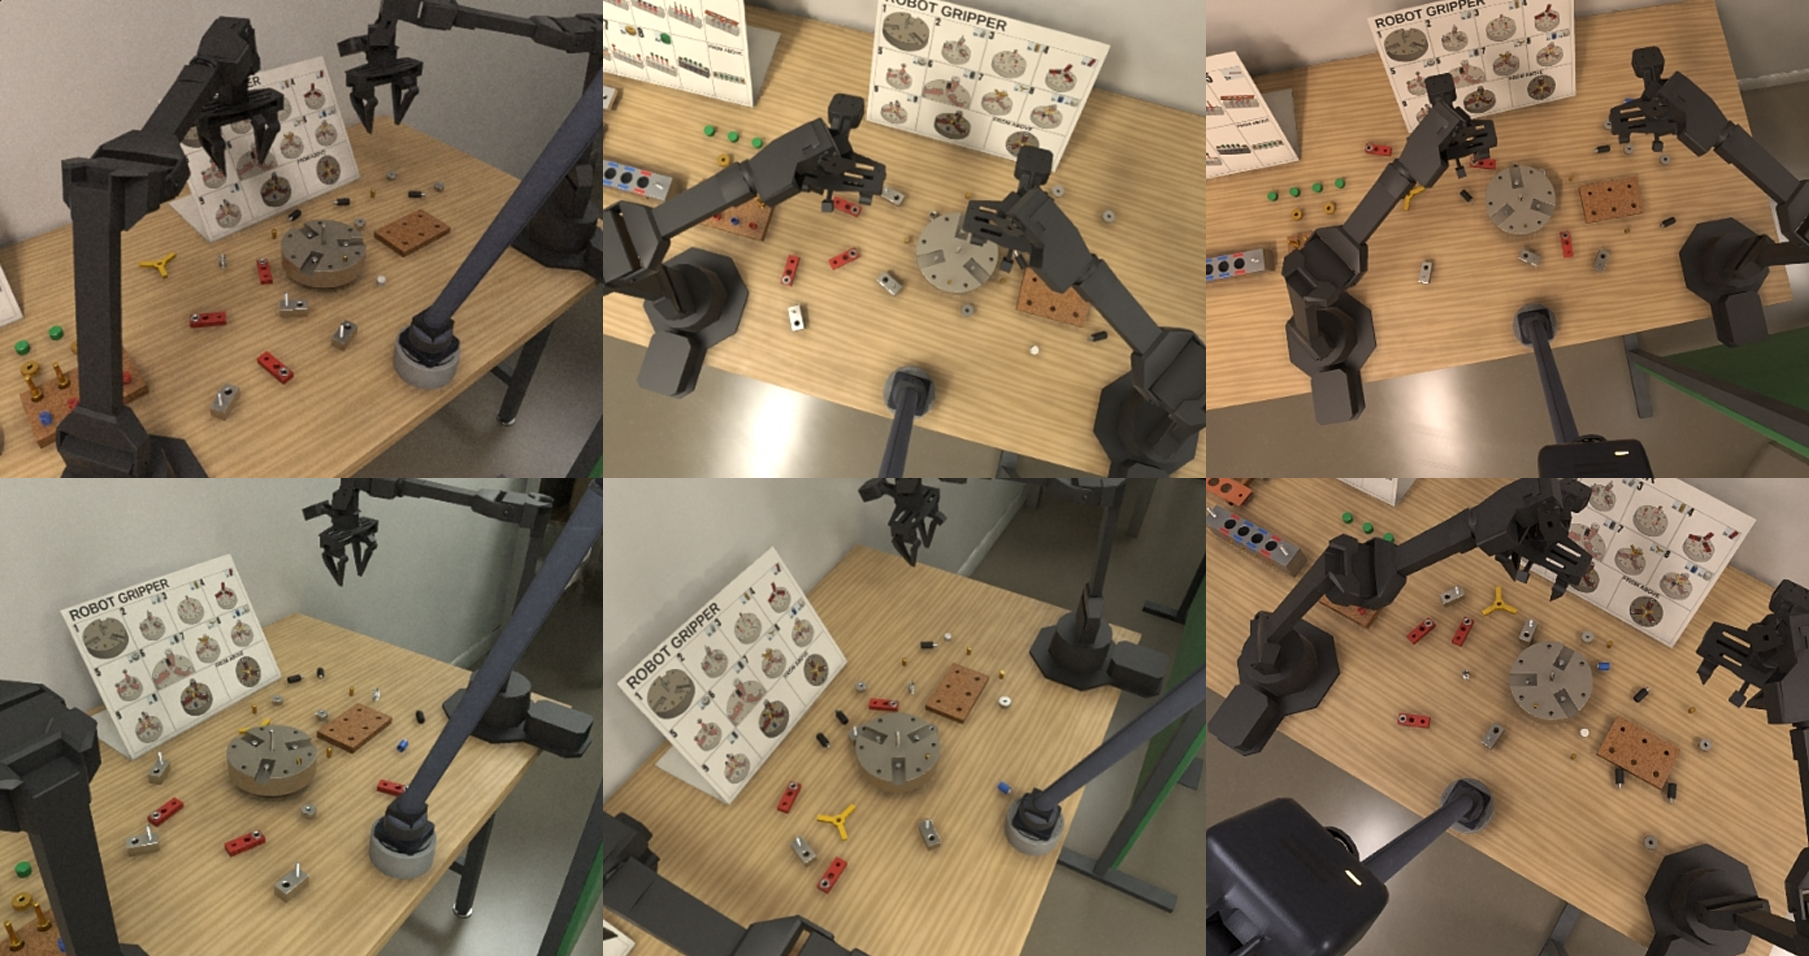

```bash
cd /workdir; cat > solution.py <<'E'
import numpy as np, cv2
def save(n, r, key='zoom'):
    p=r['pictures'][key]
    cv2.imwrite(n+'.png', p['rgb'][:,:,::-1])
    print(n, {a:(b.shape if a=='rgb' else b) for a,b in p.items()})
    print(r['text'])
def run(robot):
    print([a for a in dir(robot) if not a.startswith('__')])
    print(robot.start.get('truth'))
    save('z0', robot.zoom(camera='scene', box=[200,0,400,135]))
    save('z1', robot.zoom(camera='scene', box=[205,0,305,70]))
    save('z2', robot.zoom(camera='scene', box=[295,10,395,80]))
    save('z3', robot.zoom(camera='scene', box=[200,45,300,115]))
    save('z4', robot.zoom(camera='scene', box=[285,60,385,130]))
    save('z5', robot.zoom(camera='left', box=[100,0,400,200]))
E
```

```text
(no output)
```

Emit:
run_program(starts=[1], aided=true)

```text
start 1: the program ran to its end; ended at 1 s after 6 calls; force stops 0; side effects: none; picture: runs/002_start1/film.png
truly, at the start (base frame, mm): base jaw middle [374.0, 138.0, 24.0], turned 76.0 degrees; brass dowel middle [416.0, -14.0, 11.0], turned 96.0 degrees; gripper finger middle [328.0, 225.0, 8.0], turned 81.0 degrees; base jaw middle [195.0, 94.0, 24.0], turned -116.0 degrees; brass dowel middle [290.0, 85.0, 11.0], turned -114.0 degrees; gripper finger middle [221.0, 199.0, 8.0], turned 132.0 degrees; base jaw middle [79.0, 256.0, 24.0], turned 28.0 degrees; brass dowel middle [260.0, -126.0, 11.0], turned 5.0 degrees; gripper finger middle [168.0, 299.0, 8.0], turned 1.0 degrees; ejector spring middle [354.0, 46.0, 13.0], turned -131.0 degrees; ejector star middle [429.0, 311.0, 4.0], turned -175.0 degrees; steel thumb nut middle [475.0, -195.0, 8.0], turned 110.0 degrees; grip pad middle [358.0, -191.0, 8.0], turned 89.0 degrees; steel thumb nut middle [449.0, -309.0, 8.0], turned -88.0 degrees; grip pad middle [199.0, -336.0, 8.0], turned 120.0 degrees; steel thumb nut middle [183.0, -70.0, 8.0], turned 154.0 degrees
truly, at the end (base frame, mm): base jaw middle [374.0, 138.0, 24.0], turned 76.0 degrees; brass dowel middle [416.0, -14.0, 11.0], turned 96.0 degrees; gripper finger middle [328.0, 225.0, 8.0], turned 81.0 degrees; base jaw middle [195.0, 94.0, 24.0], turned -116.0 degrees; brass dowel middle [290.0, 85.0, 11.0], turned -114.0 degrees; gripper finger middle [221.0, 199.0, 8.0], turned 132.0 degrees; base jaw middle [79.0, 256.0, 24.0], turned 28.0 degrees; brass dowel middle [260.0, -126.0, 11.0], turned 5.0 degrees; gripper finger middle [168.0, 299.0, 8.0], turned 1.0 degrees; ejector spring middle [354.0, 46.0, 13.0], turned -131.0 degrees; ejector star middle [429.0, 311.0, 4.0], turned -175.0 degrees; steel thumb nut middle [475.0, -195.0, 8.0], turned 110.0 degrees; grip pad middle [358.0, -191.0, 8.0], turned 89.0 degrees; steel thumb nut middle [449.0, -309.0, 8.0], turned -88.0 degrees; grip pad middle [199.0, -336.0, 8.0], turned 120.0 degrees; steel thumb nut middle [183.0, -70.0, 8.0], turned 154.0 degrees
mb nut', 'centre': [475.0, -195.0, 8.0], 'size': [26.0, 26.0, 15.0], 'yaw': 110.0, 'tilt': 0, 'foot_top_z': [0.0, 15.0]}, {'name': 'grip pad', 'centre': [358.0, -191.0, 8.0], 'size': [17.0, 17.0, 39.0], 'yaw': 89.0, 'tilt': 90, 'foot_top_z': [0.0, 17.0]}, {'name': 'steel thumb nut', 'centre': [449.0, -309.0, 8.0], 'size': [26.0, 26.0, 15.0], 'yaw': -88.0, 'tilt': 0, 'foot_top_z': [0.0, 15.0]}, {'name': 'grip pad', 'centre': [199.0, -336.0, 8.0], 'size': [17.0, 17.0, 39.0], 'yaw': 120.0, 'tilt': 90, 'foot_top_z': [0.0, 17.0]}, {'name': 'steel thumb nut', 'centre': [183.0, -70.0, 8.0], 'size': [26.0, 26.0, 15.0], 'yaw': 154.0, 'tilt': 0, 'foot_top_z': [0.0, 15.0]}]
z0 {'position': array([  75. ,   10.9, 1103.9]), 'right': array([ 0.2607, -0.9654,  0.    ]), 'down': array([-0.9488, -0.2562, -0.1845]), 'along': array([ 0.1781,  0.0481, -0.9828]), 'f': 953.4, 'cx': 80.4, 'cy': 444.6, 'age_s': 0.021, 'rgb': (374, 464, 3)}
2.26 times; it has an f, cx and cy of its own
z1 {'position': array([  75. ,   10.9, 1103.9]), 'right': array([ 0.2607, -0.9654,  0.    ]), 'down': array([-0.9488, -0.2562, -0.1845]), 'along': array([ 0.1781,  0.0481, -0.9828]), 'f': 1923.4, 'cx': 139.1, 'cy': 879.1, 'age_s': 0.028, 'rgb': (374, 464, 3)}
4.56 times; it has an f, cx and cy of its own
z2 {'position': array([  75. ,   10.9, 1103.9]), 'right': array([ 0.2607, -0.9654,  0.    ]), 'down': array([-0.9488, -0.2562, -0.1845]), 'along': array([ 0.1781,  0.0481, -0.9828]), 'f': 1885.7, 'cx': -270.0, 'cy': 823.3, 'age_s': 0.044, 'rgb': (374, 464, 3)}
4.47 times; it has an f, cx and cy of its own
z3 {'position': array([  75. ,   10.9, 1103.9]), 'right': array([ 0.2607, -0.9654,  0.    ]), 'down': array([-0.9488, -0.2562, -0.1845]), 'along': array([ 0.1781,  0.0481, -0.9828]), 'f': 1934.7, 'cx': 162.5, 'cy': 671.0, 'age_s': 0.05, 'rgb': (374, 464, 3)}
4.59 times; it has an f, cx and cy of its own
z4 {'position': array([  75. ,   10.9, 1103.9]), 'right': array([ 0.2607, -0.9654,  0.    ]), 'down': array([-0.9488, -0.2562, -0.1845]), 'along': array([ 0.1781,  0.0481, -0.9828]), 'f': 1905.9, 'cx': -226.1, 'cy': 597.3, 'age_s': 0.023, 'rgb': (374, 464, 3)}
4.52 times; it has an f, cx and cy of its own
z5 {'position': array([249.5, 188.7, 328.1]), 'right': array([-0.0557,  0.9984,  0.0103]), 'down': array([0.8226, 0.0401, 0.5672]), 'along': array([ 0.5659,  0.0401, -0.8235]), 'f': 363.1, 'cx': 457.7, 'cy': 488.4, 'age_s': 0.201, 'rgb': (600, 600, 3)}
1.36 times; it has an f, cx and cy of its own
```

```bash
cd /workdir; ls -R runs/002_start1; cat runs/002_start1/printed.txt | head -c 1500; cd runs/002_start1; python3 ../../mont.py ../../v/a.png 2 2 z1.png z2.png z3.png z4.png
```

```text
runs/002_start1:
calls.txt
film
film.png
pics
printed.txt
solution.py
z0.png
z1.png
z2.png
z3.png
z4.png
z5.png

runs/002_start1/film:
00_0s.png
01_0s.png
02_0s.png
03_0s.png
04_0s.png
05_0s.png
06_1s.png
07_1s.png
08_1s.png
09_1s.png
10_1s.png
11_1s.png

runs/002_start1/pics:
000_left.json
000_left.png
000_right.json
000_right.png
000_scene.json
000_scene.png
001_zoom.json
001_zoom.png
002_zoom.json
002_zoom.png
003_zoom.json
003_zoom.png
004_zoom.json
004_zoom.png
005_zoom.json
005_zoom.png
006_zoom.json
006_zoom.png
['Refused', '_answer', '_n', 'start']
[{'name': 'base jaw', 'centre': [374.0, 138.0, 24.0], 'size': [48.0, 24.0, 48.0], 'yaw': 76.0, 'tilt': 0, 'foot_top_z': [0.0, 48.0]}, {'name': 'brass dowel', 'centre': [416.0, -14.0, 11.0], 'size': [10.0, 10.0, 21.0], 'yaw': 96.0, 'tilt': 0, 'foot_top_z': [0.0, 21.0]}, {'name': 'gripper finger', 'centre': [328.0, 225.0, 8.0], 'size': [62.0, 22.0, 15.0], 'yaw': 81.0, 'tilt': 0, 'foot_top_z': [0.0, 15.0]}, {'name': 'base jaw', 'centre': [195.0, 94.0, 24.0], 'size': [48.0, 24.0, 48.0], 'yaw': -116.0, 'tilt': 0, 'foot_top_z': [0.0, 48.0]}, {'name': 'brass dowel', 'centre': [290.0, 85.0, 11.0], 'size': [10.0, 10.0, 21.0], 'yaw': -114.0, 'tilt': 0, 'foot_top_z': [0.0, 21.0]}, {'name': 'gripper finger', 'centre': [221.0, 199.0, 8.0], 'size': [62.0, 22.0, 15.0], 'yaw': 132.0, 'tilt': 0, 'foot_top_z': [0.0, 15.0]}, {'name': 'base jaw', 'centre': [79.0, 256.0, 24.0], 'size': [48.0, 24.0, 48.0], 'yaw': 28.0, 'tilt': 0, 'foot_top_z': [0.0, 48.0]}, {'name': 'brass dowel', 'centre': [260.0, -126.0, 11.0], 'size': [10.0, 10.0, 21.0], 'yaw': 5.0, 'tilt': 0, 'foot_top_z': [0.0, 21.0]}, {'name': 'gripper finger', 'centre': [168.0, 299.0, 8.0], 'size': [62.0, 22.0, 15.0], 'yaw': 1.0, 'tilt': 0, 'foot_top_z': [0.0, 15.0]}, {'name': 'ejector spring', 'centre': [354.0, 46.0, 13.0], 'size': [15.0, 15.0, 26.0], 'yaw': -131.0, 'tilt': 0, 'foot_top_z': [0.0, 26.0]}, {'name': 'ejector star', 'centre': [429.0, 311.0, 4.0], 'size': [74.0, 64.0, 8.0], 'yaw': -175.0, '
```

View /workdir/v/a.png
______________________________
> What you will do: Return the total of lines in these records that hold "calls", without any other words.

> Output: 2